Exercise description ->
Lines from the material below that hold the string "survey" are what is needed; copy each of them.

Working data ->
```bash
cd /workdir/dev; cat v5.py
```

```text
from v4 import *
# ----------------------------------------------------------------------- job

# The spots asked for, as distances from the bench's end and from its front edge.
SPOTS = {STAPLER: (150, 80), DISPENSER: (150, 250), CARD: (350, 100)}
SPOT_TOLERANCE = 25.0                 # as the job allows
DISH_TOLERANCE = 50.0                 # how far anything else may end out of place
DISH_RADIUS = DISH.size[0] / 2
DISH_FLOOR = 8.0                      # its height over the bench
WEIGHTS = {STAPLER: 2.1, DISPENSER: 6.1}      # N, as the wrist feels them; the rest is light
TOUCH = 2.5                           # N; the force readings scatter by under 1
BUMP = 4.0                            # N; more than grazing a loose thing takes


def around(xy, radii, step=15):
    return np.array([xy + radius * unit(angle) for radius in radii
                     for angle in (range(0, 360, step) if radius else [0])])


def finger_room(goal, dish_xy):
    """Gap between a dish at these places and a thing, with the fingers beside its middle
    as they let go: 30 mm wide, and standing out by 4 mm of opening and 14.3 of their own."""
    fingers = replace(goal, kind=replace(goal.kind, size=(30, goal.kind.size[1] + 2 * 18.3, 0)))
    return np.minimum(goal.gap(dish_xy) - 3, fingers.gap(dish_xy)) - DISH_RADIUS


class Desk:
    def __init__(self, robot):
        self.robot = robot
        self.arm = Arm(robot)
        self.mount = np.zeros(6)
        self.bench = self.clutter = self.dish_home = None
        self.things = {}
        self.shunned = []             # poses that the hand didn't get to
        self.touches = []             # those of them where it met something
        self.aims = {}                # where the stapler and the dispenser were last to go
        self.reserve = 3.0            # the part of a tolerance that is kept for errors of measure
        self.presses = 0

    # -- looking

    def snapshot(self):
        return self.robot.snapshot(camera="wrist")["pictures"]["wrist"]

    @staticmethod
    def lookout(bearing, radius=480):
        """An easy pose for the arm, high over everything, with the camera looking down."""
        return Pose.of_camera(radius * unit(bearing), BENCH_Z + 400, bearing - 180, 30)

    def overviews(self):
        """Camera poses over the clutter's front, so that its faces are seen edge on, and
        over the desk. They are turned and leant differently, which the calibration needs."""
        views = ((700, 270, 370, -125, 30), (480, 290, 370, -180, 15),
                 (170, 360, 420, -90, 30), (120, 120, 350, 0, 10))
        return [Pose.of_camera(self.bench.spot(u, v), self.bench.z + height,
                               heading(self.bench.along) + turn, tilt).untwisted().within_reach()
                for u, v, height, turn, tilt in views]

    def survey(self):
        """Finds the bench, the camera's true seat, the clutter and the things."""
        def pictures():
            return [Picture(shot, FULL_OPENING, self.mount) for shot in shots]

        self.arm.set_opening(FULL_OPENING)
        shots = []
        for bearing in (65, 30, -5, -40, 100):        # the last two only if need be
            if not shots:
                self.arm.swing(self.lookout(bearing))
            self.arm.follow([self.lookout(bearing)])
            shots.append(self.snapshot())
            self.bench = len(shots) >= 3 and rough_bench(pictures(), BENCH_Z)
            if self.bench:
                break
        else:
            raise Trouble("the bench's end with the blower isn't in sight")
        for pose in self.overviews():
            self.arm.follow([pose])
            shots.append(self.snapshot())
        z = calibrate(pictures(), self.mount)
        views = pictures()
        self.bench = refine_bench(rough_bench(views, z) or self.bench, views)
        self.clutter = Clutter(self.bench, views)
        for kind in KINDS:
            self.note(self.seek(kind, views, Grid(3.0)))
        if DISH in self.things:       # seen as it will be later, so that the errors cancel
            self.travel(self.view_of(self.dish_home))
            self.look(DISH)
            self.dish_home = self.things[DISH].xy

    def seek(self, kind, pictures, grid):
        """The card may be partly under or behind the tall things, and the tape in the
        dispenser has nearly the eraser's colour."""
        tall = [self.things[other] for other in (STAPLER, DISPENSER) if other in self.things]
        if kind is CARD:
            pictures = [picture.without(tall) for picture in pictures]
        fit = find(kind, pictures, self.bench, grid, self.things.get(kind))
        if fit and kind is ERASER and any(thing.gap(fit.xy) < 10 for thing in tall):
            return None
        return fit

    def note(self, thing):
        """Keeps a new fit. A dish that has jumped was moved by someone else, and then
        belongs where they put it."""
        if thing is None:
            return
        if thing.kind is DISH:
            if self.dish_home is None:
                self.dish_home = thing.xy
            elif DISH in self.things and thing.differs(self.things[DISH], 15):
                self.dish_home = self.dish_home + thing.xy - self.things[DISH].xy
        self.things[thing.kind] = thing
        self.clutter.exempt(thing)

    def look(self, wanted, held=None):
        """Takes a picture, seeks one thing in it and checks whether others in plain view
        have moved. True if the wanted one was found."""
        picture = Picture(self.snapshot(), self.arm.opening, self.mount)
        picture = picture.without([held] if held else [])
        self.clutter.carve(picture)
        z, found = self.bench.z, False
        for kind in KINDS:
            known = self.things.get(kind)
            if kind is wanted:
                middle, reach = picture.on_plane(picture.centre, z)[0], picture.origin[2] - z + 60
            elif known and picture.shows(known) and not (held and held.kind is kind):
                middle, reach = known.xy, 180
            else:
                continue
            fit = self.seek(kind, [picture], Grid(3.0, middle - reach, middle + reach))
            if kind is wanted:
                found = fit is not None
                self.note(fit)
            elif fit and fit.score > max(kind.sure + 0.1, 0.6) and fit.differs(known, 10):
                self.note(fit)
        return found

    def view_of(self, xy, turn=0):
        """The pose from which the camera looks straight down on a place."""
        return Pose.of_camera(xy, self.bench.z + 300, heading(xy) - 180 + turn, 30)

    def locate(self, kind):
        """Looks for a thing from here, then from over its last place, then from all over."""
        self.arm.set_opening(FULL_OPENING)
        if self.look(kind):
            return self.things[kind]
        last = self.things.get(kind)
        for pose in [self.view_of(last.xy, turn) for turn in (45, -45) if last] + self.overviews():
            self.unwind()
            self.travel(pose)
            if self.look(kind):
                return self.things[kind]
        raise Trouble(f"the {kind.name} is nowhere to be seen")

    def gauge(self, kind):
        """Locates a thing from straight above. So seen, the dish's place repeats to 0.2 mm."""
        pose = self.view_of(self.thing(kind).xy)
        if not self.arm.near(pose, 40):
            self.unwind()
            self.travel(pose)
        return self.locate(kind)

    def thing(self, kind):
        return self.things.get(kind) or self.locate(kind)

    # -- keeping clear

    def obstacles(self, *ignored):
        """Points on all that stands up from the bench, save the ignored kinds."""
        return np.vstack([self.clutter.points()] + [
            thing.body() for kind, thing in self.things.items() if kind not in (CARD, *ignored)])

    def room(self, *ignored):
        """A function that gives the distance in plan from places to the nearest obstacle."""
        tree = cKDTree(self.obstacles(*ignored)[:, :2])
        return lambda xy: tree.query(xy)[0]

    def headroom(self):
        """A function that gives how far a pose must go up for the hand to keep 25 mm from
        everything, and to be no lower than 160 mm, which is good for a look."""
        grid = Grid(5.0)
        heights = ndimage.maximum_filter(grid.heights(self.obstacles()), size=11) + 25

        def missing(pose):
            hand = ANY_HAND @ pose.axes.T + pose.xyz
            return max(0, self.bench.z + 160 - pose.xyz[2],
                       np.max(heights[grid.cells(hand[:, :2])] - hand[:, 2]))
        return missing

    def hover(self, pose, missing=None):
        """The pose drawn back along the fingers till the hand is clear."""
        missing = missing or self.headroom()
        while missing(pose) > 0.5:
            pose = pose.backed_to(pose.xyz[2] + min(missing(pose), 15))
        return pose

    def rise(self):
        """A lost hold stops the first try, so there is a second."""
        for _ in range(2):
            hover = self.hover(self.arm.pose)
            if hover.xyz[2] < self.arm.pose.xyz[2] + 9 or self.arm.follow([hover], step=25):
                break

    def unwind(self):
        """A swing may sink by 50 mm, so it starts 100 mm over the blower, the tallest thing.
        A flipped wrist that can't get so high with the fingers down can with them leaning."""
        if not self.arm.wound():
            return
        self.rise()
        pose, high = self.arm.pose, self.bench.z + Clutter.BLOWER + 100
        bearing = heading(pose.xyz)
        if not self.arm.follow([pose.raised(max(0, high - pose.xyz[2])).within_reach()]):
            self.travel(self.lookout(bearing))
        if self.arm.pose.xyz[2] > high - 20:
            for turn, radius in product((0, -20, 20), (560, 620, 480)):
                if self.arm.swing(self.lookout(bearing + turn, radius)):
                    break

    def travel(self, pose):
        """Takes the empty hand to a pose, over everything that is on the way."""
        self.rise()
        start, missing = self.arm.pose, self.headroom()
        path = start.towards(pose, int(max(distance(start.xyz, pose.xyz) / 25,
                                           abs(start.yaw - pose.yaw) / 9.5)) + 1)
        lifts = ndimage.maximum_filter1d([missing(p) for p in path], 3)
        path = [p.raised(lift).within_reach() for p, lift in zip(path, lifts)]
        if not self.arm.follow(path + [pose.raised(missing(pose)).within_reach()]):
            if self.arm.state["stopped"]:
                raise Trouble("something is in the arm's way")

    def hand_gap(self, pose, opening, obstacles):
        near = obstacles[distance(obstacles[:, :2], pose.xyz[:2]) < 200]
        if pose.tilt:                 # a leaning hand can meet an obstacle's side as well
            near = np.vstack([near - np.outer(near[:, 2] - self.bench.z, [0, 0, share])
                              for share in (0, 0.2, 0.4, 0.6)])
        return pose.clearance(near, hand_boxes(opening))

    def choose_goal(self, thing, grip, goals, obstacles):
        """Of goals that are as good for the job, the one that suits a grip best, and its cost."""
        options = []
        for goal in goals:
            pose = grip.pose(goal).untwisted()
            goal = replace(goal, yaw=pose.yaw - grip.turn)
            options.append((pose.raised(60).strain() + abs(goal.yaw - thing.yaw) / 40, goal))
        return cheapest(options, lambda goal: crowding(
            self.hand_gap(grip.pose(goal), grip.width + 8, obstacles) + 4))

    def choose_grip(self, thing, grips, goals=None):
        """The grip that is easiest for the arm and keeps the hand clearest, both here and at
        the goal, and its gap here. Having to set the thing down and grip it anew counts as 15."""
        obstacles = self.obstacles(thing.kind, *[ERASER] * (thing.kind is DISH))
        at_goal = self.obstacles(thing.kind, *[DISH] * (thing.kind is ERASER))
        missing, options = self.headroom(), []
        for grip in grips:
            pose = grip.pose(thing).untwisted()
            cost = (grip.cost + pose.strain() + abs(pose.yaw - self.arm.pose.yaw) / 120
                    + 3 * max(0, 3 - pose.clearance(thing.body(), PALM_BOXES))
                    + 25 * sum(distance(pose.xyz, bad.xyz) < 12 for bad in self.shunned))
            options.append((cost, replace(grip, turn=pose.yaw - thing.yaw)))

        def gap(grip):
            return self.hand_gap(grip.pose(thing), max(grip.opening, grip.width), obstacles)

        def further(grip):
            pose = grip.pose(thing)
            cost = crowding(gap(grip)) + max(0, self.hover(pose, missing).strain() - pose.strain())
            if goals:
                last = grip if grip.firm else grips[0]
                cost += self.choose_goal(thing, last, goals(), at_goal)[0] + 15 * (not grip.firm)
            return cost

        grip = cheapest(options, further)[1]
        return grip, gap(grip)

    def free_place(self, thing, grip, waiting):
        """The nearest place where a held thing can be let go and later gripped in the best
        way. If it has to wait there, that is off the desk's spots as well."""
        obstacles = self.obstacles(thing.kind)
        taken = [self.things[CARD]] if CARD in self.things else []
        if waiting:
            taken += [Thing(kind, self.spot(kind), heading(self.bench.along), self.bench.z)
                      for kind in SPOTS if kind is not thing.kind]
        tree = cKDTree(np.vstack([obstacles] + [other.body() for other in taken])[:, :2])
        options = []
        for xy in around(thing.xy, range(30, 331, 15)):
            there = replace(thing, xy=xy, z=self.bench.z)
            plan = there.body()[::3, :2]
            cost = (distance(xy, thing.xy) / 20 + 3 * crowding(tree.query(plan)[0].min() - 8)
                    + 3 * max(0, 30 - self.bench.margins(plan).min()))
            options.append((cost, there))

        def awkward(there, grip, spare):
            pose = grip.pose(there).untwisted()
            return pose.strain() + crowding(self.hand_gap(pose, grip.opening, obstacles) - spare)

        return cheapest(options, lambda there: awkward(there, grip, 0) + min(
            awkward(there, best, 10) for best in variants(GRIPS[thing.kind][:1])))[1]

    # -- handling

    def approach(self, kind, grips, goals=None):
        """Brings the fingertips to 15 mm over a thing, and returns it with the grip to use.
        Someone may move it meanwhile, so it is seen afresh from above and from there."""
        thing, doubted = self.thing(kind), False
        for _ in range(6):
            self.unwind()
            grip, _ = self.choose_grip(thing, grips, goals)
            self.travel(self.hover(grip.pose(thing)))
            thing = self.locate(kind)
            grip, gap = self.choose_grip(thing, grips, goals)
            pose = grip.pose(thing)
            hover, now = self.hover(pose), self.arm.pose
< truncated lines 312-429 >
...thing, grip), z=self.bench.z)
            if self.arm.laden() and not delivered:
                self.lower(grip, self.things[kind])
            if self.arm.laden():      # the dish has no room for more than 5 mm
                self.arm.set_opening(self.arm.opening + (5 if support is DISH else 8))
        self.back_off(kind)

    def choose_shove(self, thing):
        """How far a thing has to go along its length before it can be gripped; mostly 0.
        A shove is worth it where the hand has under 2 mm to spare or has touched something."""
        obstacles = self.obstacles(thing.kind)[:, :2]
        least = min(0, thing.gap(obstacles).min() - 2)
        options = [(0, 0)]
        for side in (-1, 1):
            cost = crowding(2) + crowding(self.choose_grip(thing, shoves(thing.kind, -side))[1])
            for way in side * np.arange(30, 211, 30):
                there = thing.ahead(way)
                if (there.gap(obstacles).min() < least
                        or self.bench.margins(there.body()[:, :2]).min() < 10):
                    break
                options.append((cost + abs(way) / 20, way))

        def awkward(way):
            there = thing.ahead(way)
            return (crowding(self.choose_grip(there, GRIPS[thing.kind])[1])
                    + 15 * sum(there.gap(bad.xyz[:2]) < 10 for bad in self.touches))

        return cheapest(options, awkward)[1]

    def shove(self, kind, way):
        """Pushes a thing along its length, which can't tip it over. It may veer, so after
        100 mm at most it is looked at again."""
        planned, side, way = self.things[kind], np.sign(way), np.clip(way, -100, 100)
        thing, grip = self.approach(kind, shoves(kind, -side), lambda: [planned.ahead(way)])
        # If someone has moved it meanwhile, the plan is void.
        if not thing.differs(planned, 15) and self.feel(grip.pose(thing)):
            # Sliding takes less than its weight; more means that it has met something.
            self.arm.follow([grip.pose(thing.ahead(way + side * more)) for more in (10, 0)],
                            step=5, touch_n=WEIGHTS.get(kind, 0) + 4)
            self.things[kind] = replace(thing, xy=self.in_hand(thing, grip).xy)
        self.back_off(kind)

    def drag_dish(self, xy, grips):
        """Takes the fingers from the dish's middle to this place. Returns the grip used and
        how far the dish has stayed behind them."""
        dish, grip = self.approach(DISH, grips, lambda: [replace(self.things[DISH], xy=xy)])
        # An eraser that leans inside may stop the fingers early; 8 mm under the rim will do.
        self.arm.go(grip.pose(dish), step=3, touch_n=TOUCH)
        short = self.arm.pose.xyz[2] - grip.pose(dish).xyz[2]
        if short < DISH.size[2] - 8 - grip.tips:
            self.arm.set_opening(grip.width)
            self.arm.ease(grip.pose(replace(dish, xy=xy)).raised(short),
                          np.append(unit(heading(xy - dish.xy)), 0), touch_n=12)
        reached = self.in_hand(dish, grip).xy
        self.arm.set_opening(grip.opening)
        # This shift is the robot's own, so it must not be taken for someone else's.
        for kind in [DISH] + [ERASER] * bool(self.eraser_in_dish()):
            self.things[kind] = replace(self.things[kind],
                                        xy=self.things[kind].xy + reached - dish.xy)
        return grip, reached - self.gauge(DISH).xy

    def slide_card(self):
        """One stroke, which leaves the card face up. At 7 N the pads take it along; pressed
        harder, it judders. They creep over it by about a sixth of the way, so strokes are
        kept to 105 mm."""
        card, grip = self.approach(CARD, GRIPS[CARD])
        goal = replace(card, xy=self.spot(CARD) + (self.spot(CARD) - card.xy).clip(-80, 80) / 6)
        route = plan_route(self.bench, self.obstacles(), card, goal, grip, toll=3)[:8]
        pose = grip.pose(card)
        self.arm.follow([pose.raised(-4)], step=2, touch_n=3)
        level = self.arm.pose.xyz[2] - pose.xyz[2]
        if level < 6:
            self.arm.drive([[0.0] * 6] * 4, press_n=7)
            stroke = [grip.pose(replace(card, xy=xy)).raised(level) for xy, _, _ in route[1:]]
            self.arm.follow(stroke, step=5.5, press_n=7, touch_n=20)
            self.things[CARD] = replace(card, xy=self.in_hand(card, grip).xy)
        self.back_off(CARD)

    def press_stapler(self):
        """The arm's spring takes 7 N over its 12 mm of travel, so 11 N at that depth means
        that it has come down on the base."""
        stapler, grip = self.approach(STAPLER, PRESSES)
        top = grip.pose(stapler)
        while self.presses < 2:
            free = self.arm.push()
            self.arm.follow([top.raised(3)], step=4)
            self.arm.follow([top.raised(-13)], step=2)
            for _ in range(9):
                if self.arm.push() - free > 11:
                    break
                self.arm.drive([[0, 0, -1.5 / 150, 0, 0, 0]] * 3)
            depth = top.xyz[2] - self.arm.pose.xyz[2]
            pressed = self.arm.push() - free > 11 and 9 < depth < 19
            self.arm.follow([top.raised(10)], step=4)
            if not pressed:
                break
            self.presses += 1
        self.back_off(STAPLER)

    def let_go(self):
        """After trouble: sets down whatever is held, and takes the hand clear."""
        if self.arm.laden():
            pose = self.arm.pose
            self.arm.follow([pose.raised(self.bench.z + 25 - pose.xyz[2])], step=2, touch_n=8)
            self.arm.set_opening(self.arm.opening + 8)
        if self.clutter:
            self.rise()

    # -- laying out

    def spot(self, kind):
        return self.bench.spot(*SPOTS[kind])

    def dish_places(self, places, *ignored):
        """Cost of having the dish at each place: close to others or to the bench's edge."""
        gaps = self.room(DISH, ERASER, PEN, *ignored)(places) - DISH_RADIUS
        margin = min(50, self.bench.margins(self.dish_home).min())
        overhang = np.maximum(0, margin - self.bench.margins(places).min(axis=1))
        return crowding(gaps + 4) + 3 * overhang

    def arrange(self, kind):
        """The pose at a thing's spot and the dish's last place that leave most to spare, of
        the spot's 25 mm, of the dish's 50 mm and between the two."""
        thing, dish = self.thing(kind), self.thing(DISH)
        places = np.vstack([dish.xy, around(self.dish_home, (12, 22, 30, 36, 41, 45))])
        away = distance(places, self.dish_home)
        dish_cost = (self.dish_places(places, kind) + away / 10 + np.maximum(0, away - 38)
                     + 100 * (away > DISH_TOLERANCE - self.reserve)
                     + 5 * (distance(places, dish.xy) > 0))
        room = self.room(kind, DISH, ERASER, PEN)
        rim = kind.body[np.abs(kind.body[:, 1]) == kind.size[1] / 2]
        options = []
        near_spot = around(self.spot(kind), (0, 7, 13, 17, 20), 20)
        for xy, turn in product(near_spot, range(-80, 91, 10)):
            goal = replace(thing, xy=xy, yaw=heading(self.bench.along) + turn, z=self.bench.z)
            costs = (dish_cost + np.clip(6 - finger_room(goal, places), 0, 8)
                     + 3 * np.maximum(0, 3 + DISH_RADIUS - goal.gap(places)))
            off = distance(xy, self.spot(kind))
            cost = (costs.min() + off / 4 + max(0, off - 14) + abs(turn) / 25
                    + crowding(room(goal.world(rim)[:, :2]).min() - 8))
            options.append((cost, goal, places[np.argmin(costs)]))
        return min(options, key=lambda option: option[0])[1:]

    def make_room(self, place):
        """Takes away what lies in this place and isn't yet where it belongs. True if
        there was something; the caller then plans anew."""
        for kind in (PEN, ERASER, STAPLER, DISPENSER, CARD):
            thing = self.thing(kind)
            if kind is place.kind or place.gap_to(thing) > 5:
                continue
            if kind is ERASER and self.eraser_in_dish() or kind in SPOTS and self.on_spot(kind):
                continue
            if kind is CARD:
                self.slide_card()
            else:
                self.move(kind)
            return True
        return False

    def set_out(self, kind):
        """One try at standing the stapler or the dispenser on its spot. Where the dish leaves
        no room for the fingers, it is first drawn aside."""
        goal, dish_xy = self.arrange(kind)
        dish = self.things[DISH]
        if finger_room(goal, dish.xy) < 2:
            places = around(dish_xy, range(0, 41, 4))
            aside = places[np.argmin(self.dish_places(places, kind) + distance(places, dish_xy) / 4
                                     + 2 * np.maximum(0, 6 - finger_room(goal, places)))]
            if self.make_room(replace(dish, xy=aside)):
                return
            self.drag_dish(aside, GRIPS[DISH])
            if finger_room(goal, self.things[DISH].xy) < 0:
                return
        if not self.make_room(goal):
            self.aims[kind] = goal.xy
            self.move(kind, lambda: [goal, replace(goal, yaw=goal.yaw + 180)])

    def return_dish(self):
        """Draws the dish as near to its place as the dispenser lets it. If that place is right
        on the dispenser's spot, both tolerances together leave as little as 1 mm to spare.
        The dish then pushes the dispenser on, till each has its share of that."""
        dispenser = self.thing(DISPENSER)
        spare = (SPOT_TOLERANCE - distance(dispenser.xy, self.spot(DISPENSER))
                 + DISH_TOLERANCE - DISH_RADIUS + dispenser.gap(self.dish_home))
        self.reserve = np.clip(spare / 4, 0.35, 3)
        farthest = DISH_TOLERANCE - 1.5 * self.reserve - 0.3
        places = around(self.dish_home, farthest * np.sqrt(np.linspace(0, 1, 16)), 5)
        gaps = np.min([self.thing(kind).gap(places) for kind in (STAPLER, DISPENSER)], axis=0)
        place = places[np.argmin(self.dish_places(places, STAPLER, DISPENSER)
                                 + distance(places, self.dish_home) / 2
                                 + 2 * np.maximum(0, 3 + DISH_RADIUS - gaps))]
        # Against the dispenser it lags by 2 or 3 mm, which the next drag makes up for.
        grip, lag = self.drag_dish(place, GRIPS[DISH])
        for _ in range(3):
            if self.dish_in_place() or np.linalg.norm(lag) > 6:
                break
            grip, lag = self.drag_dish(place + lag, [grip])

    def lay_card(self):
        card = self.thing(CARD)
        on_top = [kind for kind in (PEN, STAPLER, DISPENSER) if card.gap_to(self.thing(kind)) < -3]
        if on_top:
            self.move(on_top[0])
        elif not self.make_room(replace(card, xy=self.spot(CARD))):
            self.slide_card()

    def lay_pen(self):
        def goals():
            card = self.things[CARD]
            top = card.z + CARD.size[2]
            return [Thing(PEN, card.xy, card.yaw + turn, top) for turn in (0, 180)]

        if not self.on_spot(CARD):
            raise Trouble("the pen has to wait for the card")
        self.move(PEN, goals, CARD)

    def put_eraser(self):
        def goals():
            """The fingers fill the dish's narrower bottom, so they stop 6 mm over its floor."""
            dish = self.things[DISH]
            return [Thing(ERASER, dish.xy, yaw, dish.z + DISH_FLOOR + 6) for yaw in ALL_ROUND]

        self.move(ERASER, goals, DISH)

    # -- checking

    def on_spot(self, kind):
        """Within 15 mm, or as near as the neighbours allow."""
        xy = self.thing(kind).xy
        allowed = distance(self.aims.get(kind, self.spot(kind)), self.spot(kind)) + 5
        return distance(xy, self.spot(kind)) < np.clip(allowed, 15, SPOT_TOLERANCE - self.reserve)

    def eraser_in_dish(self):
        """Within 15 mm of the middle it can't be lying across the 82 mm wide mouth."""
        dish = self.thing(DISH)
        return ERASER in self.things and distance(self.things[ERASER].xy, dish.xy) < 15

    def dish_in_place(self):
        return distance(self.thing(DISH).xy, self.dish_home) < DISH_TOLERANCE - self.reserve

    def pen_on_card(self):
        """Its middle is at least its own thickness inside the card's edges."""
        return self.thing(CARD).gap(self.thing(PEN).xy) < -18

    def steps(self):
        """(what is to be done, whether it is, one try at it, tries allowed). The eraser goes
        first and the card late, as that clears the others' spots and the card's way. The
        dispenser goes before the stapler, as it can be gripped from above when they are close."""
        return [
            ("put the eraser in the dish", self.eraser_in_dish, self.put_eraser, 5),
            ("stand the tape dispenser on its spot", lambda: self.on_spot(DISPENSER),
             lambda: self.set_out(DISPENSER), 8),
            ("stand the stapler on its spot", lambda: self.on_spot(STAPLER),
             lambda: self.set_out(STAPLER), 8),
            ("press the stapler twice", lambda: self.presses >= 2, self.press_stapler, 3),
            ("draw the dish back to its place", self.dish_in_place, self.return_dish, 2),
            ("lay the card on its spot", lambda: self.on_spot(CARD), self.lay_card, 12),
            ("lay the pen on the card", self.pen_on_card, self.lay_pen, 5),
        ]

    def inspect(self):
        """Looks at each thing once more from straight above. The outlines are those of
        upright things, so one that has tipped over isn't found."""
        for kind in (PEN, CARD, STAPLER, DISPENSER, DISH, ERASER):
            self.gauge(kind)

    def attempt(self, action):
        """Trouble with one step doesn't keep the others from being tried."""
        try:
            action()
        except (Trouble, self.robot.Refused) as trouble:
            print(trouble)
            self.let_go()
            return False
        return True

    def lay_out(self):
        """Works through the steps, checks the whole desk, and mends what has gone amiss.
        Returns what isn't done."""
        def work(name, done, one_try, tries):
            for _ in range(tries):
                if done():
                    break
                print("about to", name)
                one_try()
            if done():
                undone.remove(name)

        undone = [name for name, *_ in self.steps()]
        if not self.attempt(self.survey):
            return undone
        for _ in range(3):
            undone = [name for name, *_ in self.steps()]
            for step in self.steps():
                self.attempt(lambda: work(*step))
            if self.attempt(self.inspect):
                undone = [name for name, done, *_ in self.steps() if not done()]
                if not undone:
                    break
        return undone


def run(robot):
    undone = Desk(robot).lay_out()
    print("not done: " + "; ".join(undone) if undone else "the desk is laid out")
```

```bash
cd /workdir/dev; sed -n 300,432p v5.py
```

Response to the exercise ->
    def survey(self):
        if not self.attempt(self.survey):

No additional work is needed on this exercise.